The Europeans re-entered the Middle East only in 1798, when Napoleon came to Egypt -- one of his generals, Kleber, stayed behind and converted to Islam. (Incidentally, a certain well-heeled hotel, one that former Lebanese presidents and Arafat himself liked to stay in, in a very particular suite, when being put up by the Ministere des affaires etrangeres, is to be found in Paris on the Avenue Kleber).
For many hundreds of years the Arabs of the Middle East and North Africa were subject to rule, varying in the degree of its immediacy and power, by the Ottoman Turks. Even before 1517, when the Ottoman Turks conquered, the Mamelukes, who were of Turkic stock, ruled Egypt. It was the Europeans who largely freed the Arabs from Turkish rule.
The vast peninsula of Arabia (renamed after the Al-Saud family) was never subject to European colonial rule. In fact, the British made it a rule to use only naval power to do two things in the Persian Gulf: to end the Arab slave trade in black Africans, and to establish some modicum of peace between the constantly warring tribes -- including stamping out piracy, for this threatened their route to India and the East. And that was it. There were a few British garrisons later established, chiefly at the entrepot of Aden, and on side of the Gulf as well. There was no settlement by Europeans, nothing to exploit, no "colonization" in the Middle East itself (I'll get to North Africa in a minute). As for Syria-Lebanon and Iraq, the only pressure from the first was that of the European powers, chiefly France, to protect the local Christians from Muslim mistreatment. The French Mandate over Syria lasted for all of a quarter-century. It was not "colonial" in nature; there was no exploitation of the locals, but rather it became a net expense for the French. So too was the British Mandate in Mesopotamia, which lasted for a mere dozen years, from 1920 to 1932 (and when the British left, the Arabs promptly started massacring the Assyrians, though they had given assurances that they would not). What about Egypt? Egypt was given, for the only time in its modern history, or perhaps ever, an example of a relatively honest and efficient civil service under Lord Cromer. This did not amount to colonialism. Indeed, it created the conditions which allowed for the development of the Egyptian economy and the rule of law, while keeping corruption to a minimum. It constituted the best-ruled period in modern Egypt's history. And when that ended in 1922, the effects did not disappear but lingered, even unto the final fall of Farouk in 1952 -- when the colonels not only removed the ancien regime, but promptly "nationalized" all the property owned by the Greeks, the Jews, the Italians, and others who had lived in Egypt for generations.
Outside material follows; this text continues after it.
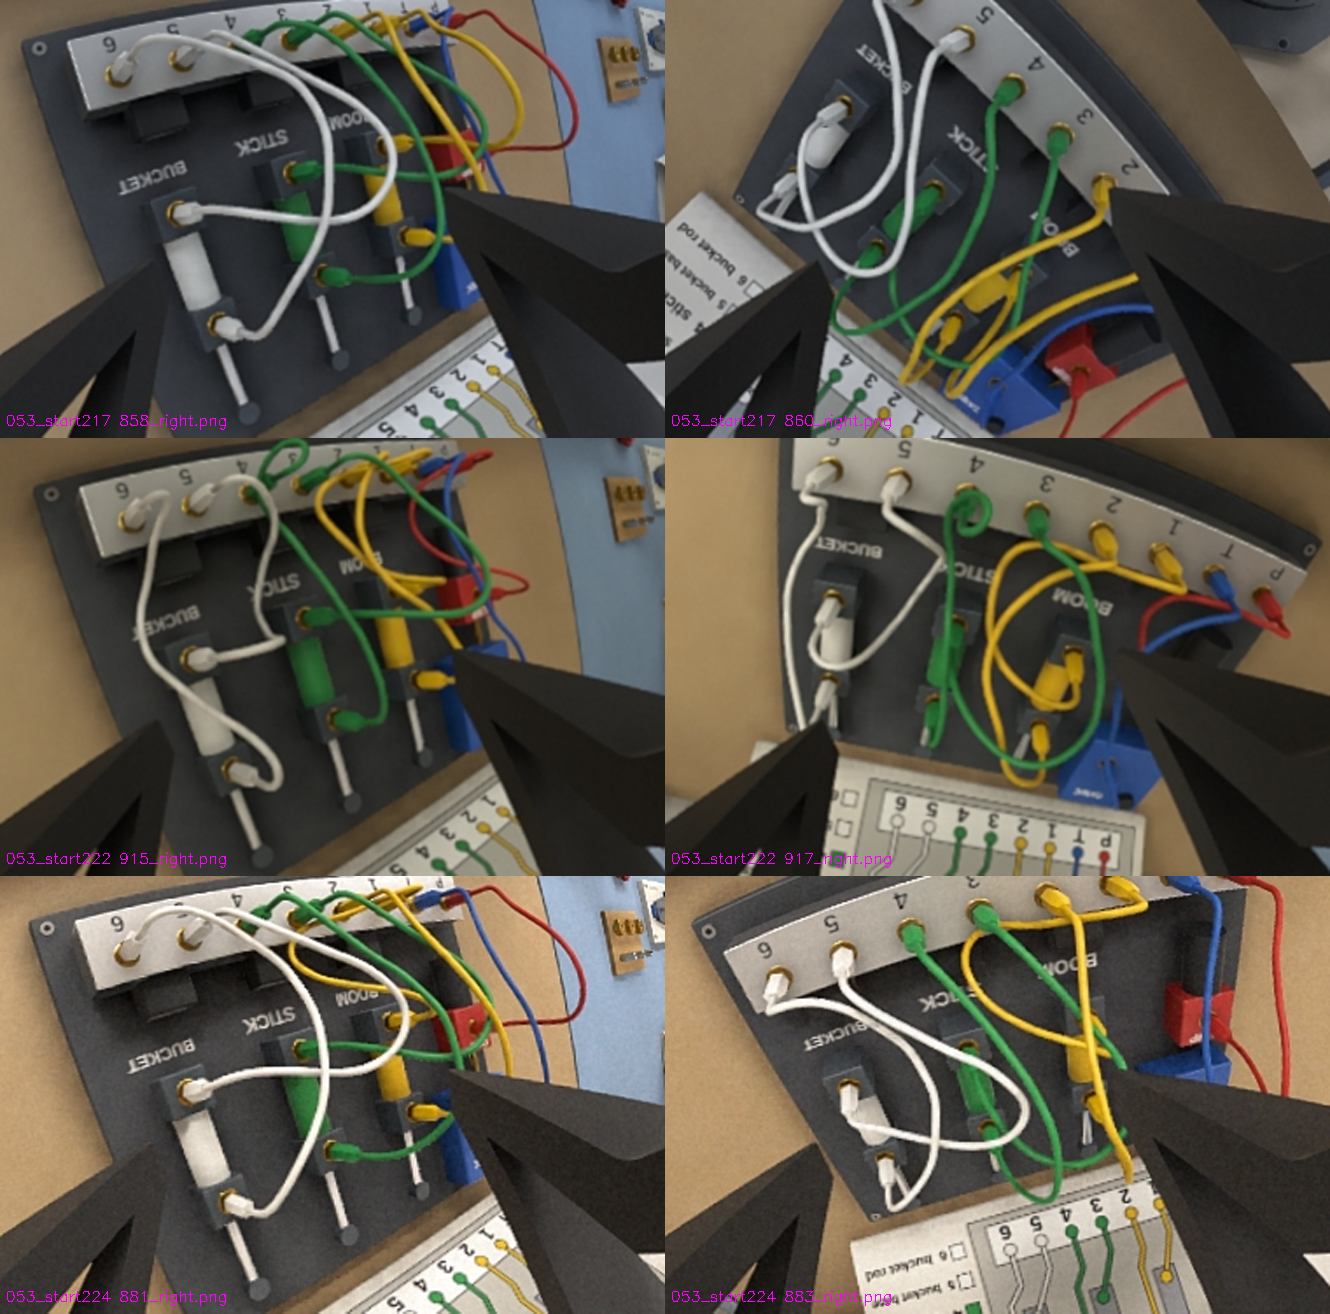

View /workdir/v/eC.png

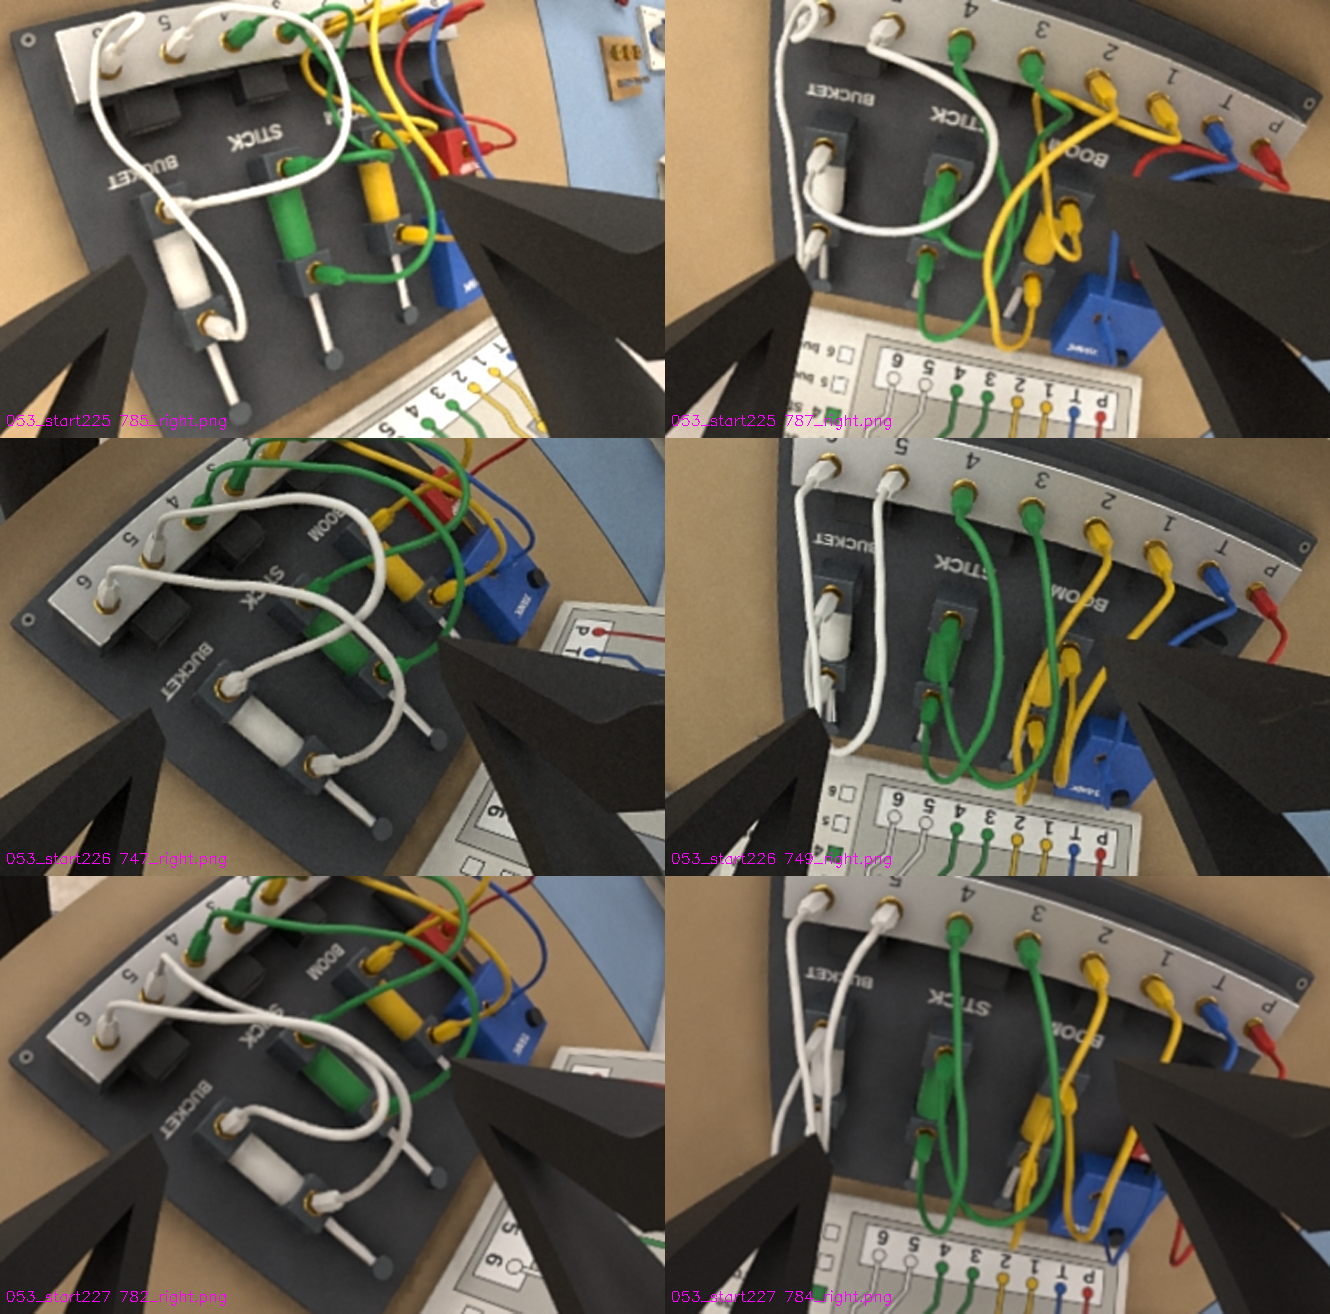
As for Libya, Tunisia, Morocco, Algeria -- well, in Libya everything that was built that is worth noting either was left by the Romans, or was built by much later craftsmen from the Italian peninsula who arrived early in the last century. If that constitutes "colonialism" -- and compare the rule under Italy with that under either King Idris or Khaddafy -- few people would not have welcomed such a fate.
In Morocco and Tunisia, the French stayed as colonial powers for all of 40 years (roughly 1912 to 1952, give or take a year or two). Forty years, out of 1350 years of Islamic rule. Yet some would have us believe that when the French came and built hospitals and universities and offered the gift of the French language, and therefore of French literature, French rationality, French everything, that this was a terrible thing, a thing to be deplored. Nonsense.
What about Algeria, the only place in all of what is wrongly called "the Arab world" that really did have a colonial presence for more than a few brief decades? The French, like the Americans and others, had tried to stamp out the attacks on their shipping: for centuries Christian-owned vessels and seamen were the object of attack from North Africa. The Americans managed to prevent attacks on their ships by a firm display of force. But when they left, the French continued to suffer. Finally, in 1830, they seized Algiers. And they remained in Algeria until 1962, for 132 years. There, as elsewhere, they built hospitals and schools. They created, from land that had not been correctly tilled or mostly not tilled at all, thriving agriculture -- including vineyards. There is not an educated Berber or Arab today who does not compare favorably the state of Algeria under the French with the monstrous things that happened after the victory of the FLN, and its continuous misrule by the army and corrupt generals who, however, are models of decency and deportment compared to the F.I.S. and other Islamist groups (see Michael Willis, "The Islamist Challenge to Algeria.")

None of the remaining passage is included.